Н-да, и вот теперь господа Томас Ливен и Бастиан Фабр ехали к нему. Держа курс на юг, они тряслись в старом довоенном авто, направляясь в прекрасную Франконию, к виноградникам — и новым приключениям…
Имение Эриха Верте располагалось на невысоких, пронизанных солнцем холмах, окружавших городок, известный как место паломничества. Поэтическая речка пересекала виноградную долину. На вершине гранитной скалы, возвышавшейся над городом, располагался большой монастырь с чудотворной иконой Богоматери.
Одним из первых мужчин, с которым Томас познакомился в городке, оказался монастырский аббат Вальдемар Лангауэр. Загорелый, с острым взглядом, белый, как лунь, этот пастор располагал к себе и внушал уважение.
Томаса познакомил с ним Эрих Верте. Между обоими мужчинами сразу же установился контакт. Вальдемар Лангауэр показал Томасу великолепную монастырскую библиотеку. Затем поделился своими заботами. Город переполнен беженцами, нуждавшимися в пище, одежде, пристанище, но где это взять? Не хватало всего. Улыбка осветила лицо аббата:
— В такие времена и познаются люди, господин Ливен. Иным удается возвыситься духом… И такой человек есть в нашем городке.
— В самом деле?
— Его зовут Герберт Ребхан. По профессии виноторговец. Раньше очень часто доводилось слышать о его весьма, скажем так, мирских поступках, вы понимаете… но с конца войны этого человека словно подменили! Не пропускает ни одного воскресного богослужения! Ни одно доброе дело не обходится без него! Тысячи, много тысяч марок он пожертвовал нам в пользу беженцев…

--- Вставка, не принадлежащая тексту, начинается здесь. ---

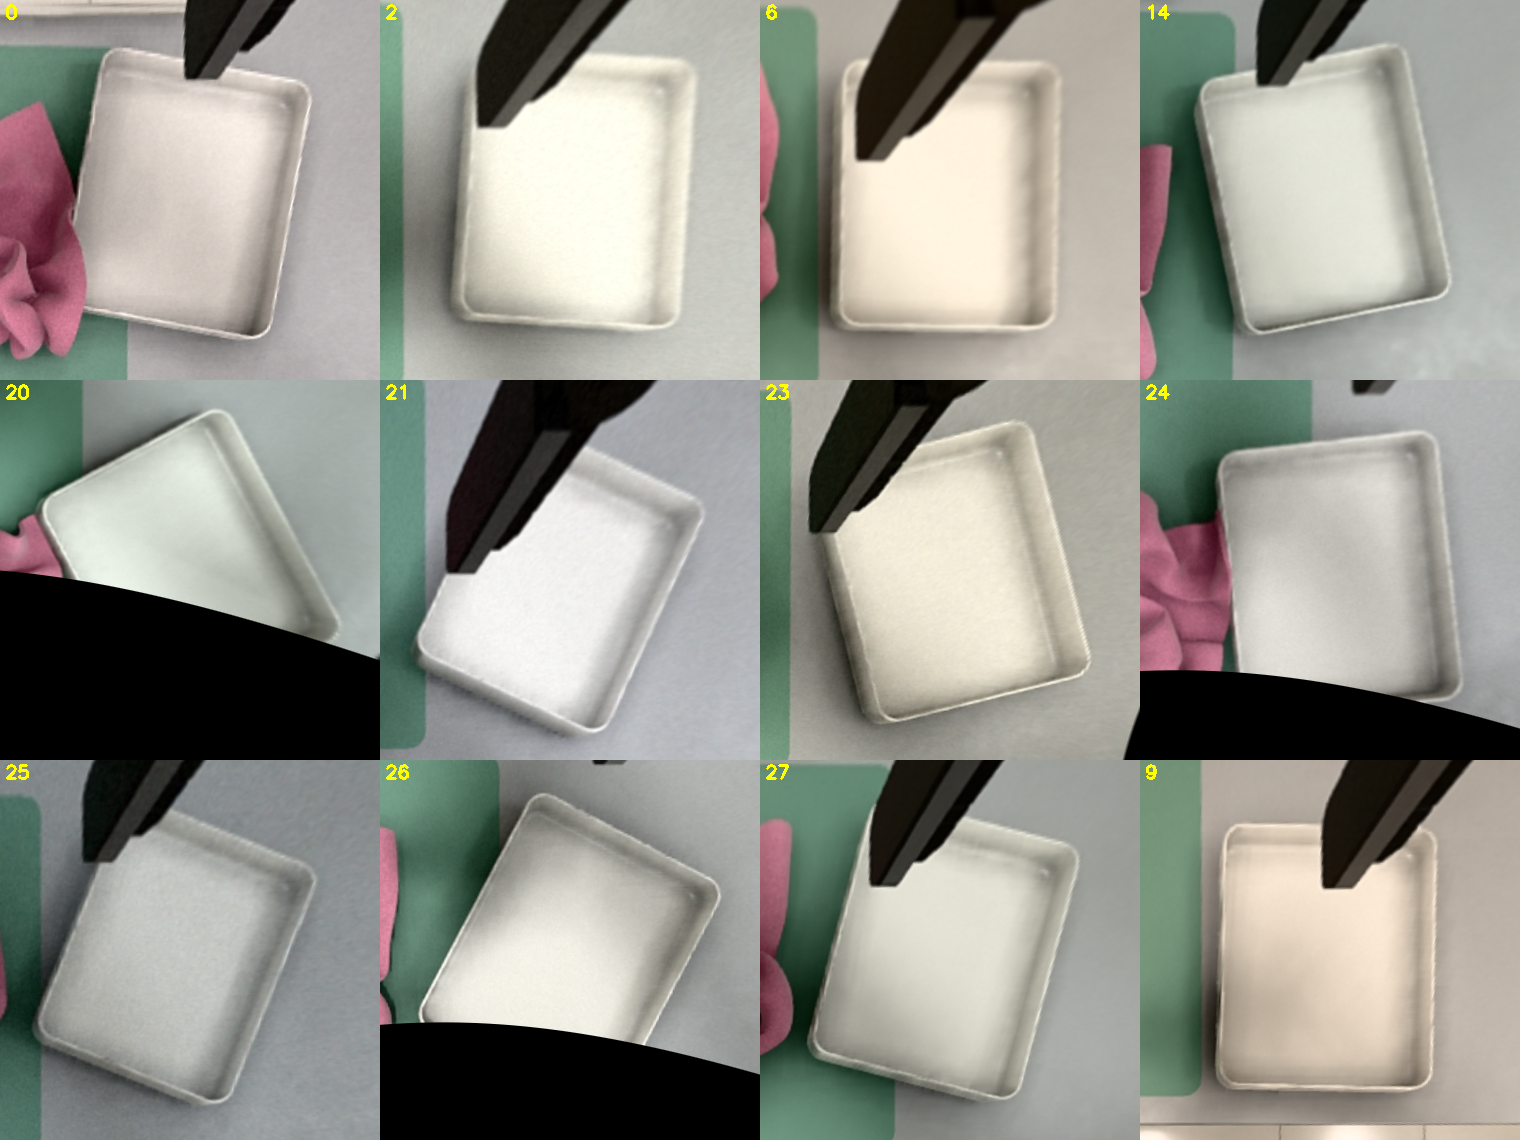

Такие слова о виноторговце и друге народа Герберте Ребхане Томас услышал впервые. В тот же день это имя прозвучало еще раз: в доме Эриха Верте, за ужином, приготовленным красивой, но очень худой и бледной женой бывшего офицера абвера. Верте сказал:
— Послушайте-ка, Ливен, тогда, в Париже, вы испекли для меня фантастический луковый пирог. Не приготовите ли вы его еще раз завтра? К нам придут гости.
— С удовольствием, — ответил Томас.
— Ожидаем нескольких друзей. Мы затянули с приглашением — непростительно после всего, что они для меня сделали. Особенно Герберт Ребхан.
Герберт Ребхан — снова он!
— Похоже, этот господин только и делает, что творит добрые дела, — заметил Томас.
— Попрошу без шуток! — Верте заговорил очень серьезно. — Без господина Ребхана, без начальника полиции Каттинга и без князя фон Велкова мне нужно было бы давно повеситься.
Томас спросил тихо и тревожно:
— Ваши дела так плохи, господин Верте?
— Плохи? Дела наши — извини за грубое слово, Луиза, — дерьмовые! Смотрите, у меня здесь виноградник и виноторговля. Производимое вино не пользуется спросом. А американцы не дают мне лицензию на импорт. Так что хороший бизнес, который мы делали раньше на иностранных винах, тоже лопнул…
Бастиан поскреб голову и сказал на своем немецком с французским прононсом:
— Я это не понять. Я думать, что в Германии нечего купить. А у вас хороший немецкий вино. Почему вы не можете его сбывать?
— Не знаю, этого я в самом деле не знаю…
15— Прежде чем начнем, — заговорил Герберт Ребхан, — давайте помолимся!
Он сложил розовые жирные ручки и склонил к подбородку розовое пухлое лицо со светлыми волосами, светлыми бровями и светлой бородкой. Вслед за ним склонили головы и молитвенно сложили руки начальник полиции Каттинг, князь фон Велков, Эрих Верте и его жена. Томас взглянул на Бастиана. После этого они последовали примеру других.
Князь фон Велков оказался старым, худым, высокомерным и молчаливым мужчиной с кожей цвета пергамента. Начальник полиции Вильгельм Каттинг походил на осторожного, корректного банковского служащего среднего звена. После молчаливой молитвы глазки друга народа Ребхана быстро обежали стол.
— Ах, луковый пирог! Какой деликатес! — и он потянулся за ним.
Тронутый желтизной князь жевал осторожно, затем он изрек:
— Великолепный пирог. Словно приготовлен моей матушкой. Поздравляю, многоуважаемая.
— Поздравлять следует господина Ливена, — ответила Луиза Верте. — Он его испек.
Томас вдруг почувствовал, как на него уставились три пары глаз — холодных, испытующих, враждебных. Начальник полиции, князь, филантроп Ребхан — все разглядывали его, словно три комиссара уголовной полиции арестованного преступника.